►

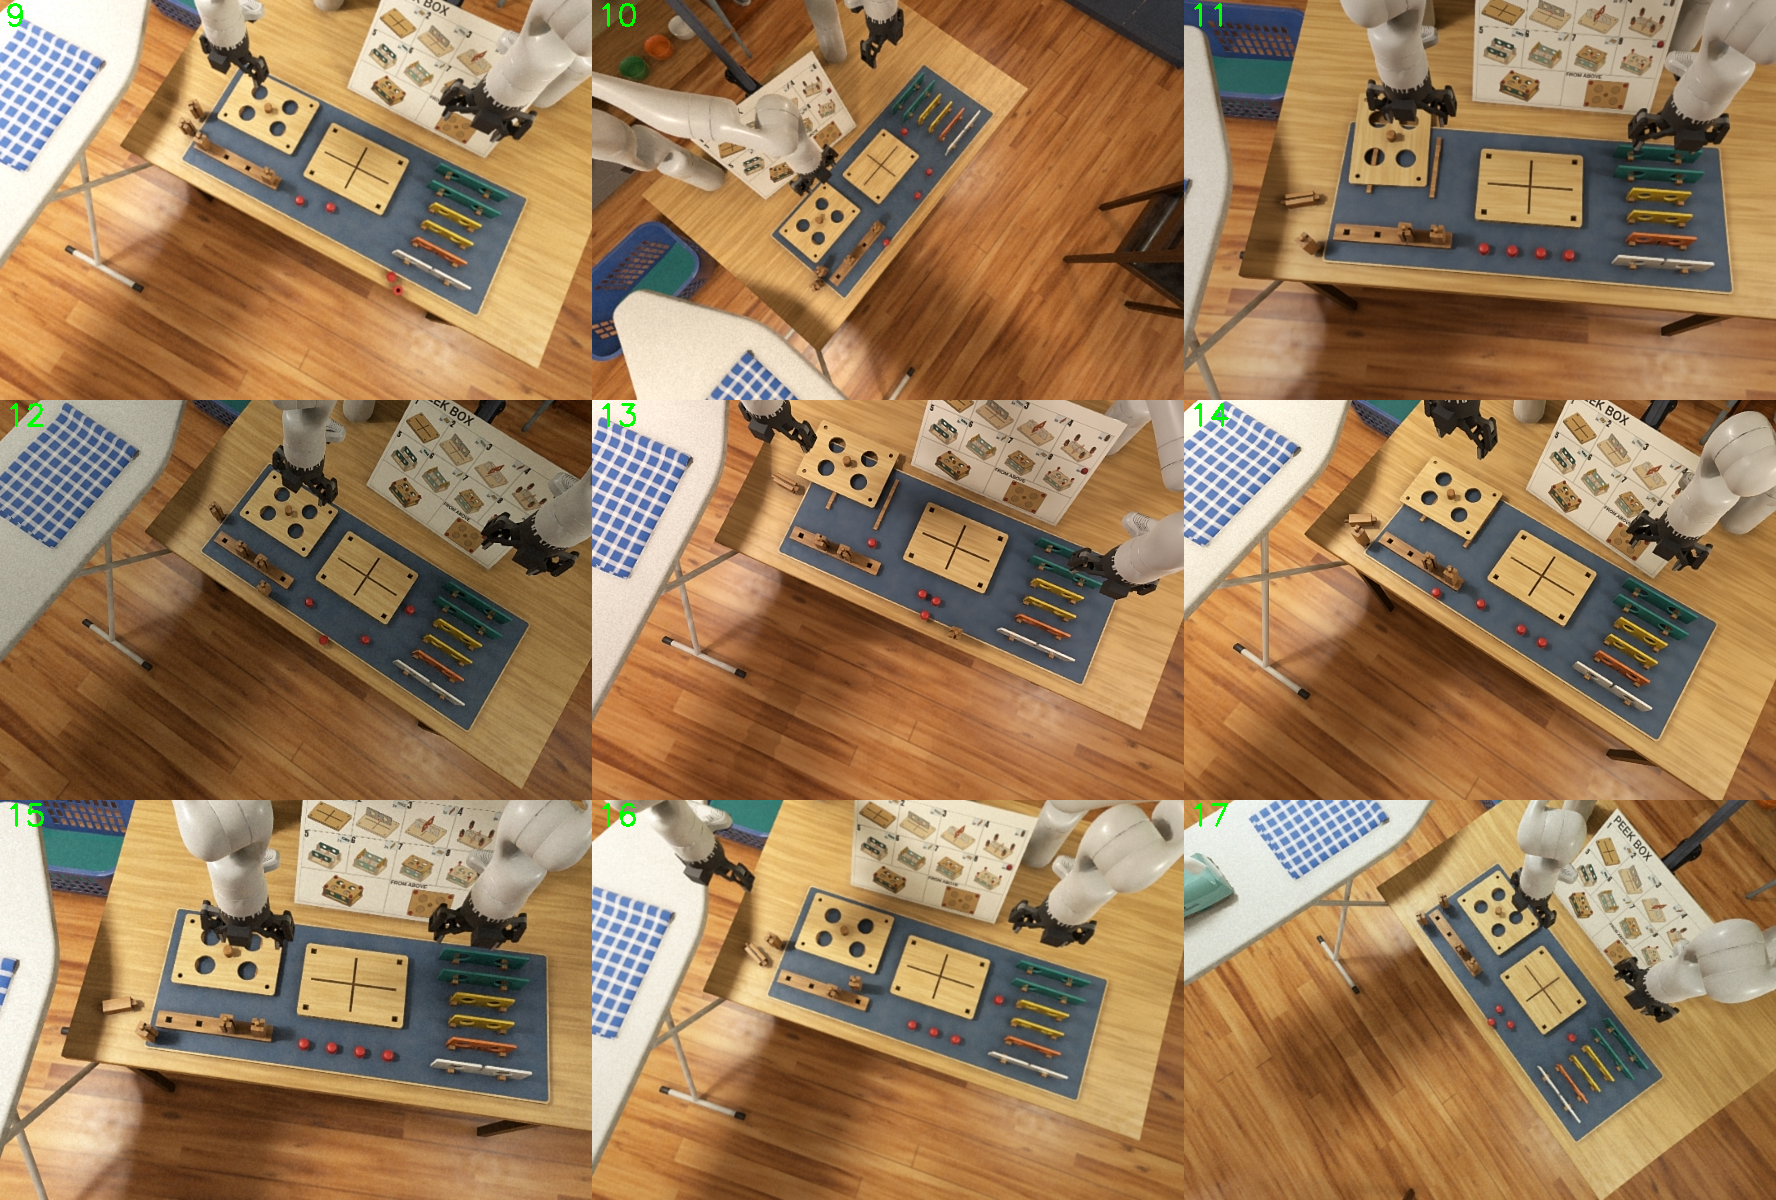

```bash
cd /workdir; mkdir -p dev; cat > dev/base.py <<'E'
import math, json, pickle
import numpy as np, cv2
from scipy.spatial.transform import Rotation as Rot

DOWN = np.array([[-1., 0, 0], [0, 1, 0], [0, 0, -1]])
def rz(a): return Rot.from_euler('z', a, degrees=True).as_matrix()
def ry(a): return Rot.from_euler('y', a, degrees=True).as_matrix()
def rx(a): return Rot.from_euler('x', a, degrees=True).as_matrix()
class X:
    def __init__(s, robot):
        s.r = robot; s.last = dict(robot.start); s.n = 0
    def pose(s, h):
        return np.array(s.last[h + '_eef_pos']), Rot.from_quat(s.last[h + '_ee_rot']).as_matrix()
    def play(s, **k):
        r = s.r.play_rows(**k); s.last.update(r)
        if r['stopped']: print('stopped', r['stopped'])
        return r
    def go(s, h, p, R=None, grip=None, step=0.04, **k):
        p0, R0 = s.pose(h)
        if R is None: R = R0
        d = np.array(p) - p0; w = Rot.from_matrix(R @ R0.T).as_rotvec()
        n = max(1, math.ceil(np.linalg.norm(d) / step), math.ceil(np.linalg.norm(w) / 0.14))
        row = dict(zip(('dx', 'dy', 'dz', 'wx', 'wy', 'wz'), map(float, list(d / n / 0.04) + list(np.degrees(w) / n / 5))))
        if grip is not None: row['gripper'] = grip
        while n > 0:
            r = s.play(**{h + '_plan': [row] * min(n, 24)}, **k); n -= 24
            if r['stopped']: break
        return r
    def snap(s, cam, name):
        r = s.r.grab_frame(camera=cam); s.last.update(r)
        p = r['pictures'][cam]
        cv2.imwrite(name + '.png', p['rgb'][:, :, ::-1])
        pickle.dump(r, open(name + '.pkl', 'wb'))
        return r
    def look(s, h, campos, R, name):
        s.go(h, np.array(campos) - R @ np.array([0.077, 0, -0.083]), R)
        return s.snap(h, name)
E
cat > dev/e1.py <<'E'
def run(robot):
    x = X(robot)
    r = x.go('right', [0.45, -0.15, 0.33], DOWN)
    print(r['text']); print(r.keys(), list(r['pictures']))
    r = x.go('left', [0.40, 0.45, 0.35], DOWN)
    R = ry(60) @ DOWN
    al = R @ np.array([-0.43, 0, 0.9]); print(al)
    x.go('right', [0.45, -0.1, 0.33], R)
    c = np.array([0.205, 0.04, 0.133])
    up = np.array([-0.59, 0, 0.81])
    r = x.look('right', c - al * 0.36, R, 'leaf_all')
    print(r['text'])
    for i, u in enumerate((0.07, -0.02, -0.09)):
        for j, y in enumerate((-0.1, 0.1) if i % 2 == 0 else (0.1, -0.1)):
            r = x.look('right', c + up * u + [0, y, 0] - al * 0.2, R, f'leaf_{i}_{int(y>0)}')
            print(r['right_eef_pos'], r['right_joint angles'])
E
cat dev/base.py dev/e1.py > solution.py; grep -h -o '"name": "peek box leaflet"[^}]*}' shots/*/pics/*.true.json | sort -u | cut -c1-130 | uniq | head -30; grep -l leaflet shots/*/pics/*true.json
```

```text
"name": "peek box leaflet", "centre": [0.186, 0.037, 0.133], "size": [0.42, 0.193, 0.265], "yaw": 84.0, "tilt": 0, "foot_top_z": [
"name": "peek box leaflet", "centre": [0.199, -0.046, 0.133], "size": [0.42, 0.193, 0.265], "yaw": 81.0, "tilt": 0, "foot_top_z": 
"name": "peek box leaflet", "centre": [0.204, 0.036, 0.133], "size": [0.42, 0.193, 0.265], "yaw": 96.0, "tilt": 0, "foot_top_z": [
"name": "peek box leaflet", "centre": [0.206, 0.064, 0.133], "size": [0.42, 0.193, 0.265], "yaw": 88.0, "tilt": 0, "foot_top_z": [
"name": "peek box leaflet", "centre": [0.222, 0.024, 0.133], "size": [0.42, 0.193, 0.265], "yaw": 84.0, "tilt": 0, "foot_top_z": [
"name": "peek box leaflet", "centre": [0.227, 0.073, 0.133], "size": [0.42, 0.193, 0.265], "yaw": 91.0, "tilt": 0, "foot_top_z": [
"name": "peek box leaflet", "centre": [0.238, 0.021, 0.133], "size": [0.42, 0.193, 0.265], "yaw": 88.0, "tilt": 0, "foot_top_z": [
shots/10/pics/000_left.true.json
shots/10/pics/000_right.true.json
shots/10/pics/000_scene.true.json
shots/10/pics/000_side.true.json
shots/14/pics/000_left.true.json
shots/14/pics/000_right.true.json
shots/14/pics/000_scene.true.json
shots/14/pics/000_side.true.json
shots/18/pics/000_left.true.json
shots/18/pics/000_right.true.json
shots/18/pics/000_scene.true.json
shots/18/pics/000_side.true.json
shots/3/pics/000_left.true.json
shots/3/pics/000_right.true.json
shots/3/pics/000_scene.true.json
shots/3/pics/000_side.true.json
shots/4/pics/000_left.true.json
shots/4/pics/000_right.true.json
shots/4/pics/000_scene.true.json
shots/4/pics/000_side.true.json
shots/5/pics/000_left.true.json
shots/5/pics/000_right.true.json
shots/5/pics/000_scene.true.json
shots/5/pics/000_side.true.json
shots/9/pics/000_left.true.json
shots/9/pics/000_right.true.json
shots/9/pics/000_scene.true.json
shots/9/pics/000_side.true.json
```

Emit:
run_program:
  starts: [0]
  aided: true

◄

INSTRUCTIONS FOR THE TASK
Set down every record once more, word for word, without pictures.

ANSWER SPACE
```bash
cd /workdir; mkdir -p dev; cat > dev/base.py <<'E'
import math, json, pickle
import numpy as np, cv2
from scipy.spatial.transform import Rotation as Rot

DOWN = np.array([[-1., 0, 0], [0, 1, 0], [0, 0, -1]])
def rz(a): return Rot.from_euler('z', a, degrees=True).as_matrix()
def ry(a): return Rot.from_euler('y', a, degrees=True).as_matrix()
def rx(a): return Rot.from_euler('x', a, degrees=True).as_matrix()
class X:
    def __init__(s, robot):
        s.r = robot; s.last = dict(robot.start); s.n = 0
    def pose(s, h):
        return np.array(s.last[h + '_eef_pos']), Rot.from_quat(s.last[h + '_ee_rot']).as_matrix()
    def play(s, **k):
        r = s.r.play_rows(**k); s.last.update(r)
        if r['stopped']: print('stopped', r['stopped'])
        return r
    def go(s, h, p, R=None, grip=None, step=0.04, **k):
        p0, R0 = s.pose(h)
        if R is None: R = R0
        d = np.array(p) - p0; w = Rot.from_matrix(R @ R0.T).as_rotvec()
        n = max(1, math.ceil(np.linalg.norm(d) / step), math.ceil(np.linalg.norm(w) / 0.14))
        row = dict(zip(('dx', 'dy', 'dz', 'wx', 'wy', 'wz'), map(float, list(d / n / 0.04) + list(np.degrees(w) / n / 5))))
        if grip is not None: row['gripper'] = grip
        while n > 0:
            r = s.play(**{h + '_plan': [row] * min(n, 24)}, **k); n -= 24
            if r['stopped']: break
        return r
    def snap(s, cam, name):
        r = s.r.grab_frame(camera=cam); s.last.update(r)
        p = r['pictures'][cam]
        cv2.imwrite(name + '.png', p['rgb'][:, :, ::-1])
        pickle.dump(r, open(name + '.pkl', 'wb'))
        return r
    def look(s, h, campos, R, name):
        s.go(h, np.array(campos) - R @ np.array([0.077, 0, -0.083]), R)
        return s.snap(h, name)
E
cat > dev/e1.py <<'E'
def run(robot):
    x = X(robot)
    r = x.go('right', [0.45, -0.15, 0.33], DOWN)
    print(r['text']); print(r.keys(), list(r['pictures']))
    r = x.go('left', [0.40, 0.45, 0.35], DOWN)
    R = ry(60) @ DOWN
    al = R @ np.array([-0.43, 0, 0.9]); print(al)
    x.go('right', [0.45, -0.1, 0.33], R)
    c = np.array([0.205, 0.04, 0.133])
    up = np.array([-0.59, 0, 0.81])
    r = x.look('right', c - al * 0.36, R, 'leaf_all')
    print(r['text'])
    for i, u in enumerate((0.07, -0.02, -0.09)):
        for j, y in enumerate((-0.1, 0.1) if i % 2 == 0 else (0.1, -0.1)):
            r = x.look('right', c + up * u + [0, y, 0] - al * 0.2, R, f'leaf_{i}_{int(y>0)}')
            print(r['right_eef_pos'], r['right_joint angles'])
E
cat dev/base.py dev/e1.py > solution.py; grep -h -o '"name": "peek box leaflet"[^}]*}' shots/*/pics/*.true.json | sort -u | cut -c1-130 | uniq | head -30; grep -l leaflet shots/*/pics/*true.json
```

```text
"name": "peek box leaflet", "centre": [0.186, 0.037, 0.133], "size": [0.42, 0.193, 0.265], "yaw": 84.0, "tilt": 0, "foot_top_z": [
"name": "peek box leaflet", "centre": [0.199, -0.046, 0.133], "size": [0.42, 0.193, 0.265], "yaw": 81.0, "tilt": 0, "foot_top_z": 
"name": "peek box leaflet", "centre": [0.204, 0.036, 0.133], "size": [0.42, 0.193, 0.265], "yaw": 96.0, "tilt": 0, "foot_top_z": [
"name": "peek box leaflet", "centre": [0.206, 0.064, 0.133], "size": [0.42, 0.193, 0.265], "yaw": 88.0, "tilt": 0, "foot_top_z": [
"name": "peek box leaflet", "centre": [0.222, 0.024, 0.133], "size": [0.42, 0.193, 0.265], "yaw": 84.0, "tilt": 0, "foot_top_z": [
"name": "peek box leaflet", "centre": [0.227, 0.073, 0.133], "size": [0.42, 0.193, 0.265], "yaw": 91.0, "tilt": 0, "foot_top_z": [
"name": "peek box leaflet", "centre": [0.238, 0.021, 0.133], "size": [0.42, 0.193, 0.265], "yaw": 88.0, "tilt": 0, "foot_top_z": [
shots/10/pics/000_left.true.json
shots/10/pics/000_right.true.json
shots/10/pics/000_scene.true.json
shots/10/pics/000_side.true.json
shots/14/pics/000_left.true.json
shots/14/pics/000_right.true.json
shots/14/pics/000_scene.true.json
shots/14/pics/000_side.true.json
shots/18/pics/000_left.true.json
shots/18/pics/000_right.true.json
shots/18/pics/000_scene.true.json
shots/18/pics/000_side.true.json
shots/3/pics/000_left.true.json
shots/3/pics/000_right.true.json
shots/3/pics/000_scene.true.json
shots/3/pics/000_side.true.json
shots/4/pics/000_left.true.json
shots/4/pics/000_right.true.json
shots/4/pics/000_scene.true.json
shots/4/pics/000_side.true.json
shots/5/pics/000_left.true.json
shots/5/pics/000_right.true.json
shots/5/pics/000_scene.true.json
shots/5/pics/000_side.true.json
shots/9/pics/000_left.true.json
shots/9/pics/000_right.true.json
shots/9/pics/000_scene.true.json
shots/9/pics/000_side.true.json
```

Emit:
run_program:
  starts: [0]
  aided: true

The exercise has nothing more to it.